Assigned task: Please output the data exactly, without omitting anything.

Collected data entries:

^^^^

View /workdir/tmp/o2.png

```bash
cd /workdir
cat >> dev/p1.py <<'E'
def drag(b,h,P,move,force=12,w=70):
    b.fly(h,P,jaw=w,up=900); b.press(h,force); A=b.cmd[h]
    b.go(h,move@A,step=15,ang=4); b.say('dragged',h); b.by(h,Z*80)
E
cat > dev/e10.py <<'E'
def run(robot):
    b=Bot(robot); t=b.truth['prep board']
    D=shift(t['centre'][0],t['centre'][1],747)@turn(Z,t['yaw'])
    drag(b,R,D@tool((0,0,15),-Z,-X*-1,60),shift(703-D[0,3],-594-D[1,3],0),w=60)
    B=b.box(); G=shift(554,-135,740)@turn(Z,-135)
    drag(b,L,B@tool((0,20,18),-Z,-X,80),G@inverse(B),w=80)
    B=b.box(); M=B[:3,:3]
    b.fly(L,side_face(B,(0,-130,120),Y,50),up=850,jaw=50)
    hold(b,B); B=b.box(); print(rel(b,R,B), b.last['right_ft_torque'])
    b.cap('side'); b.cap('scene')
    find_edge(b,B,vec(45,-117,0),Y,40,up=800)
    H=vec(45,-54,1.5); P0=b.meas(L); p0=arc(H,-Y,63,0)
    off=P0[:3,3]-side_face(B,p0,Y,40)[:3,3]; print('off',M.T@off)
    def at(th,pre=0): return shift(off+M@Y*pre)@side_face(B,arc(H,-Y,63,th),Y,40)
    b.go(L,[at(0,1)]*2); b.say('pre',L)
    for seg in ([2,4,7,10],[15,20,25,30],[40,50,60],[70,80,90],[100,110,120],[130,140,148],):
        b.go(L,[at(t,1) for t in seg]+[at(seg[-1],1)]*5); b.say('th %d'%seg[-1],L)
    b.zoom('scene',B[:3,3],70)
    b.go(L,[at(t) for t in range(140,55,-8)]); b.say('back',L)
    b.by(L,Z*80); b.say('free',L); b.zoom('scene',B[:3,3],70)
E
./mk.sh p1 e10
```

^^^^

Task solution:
View /workdir/tmp/o2.png

```bash
cd /workdir
cat >> dev/p1.py <<'E'
def drag(b,h,P,move,force=12,w=70):
    b.fly(h,P,jaw=w,up=900); b.press(h,force); A=b.cmd[h]
    b.go(h,move@A,step=15,ang=4); b.say('dragged',h); b.by(h,Z*80)
E
cat > dev/e10.py <<'E'
def run(robot):
    b=Bot(robot); t=b.truth['prep board']
    D=shift(t['centre'][0],t['centre'][1],747)@turn(Z,t['yaw'])
    drag(b,R,D@tool((0,0,15),-Z,-X*-1,60),shift(703-D[0,3],-594-D[1,3],0),w=60)
    B=b.box(); G=shift(554,-135,740)@turn(Z,-135)
    drag(b,L,B@tool((0,20,18),-Z,-X,80),G@inverse(B),w=80)
    B=b.box(); M=B[:3,:3]
    b.fly(L,side_face(B,(0,-130,120),Y,50),up=850,jaw=50)
    hold(b,B); B=b.box(); print(rel(b,R,B), b.last['right_ft_torque'])
    b.cap('side'); b.cap('scene')
    find_edge(b,B,vec(45,-117,0),Y,40,up=800)
    H=vec(45,-54,1.5); P0=b.meas(L); p0=arc(H,-Y,63,0)
    off=P0[:3,3]-side_face(B,p0,Y,40)[:3,3]; print('off',M.T@off)
    def at(th,pre=0): return shift(off+M@Y*pre)@side_face(B,arc(H,-Y,63,th),Y,40)
    b.go(L,[at(0,1)]*2); b.say('pre',L)
    for seg in ([2,4,7,10],[15,20,25,30],[40,50,60],[70,80,90],[100,110,120],[130,140,148],):
        b.go(L,[at(t,1) for t in seg]+[at(seg[-1],1)]*5); b.say('th %d'%seg[-1],L)
    b.zoom('scene',B[:3,3],70)
    b.go(L,[at(t) for t in range(140,55,-8)]); b.say('back',L)
    b.by(L,Z*80); b.say('free',L); b.zoom('scene',B[:3,3],70)
E
./mk.sh p1 e10
```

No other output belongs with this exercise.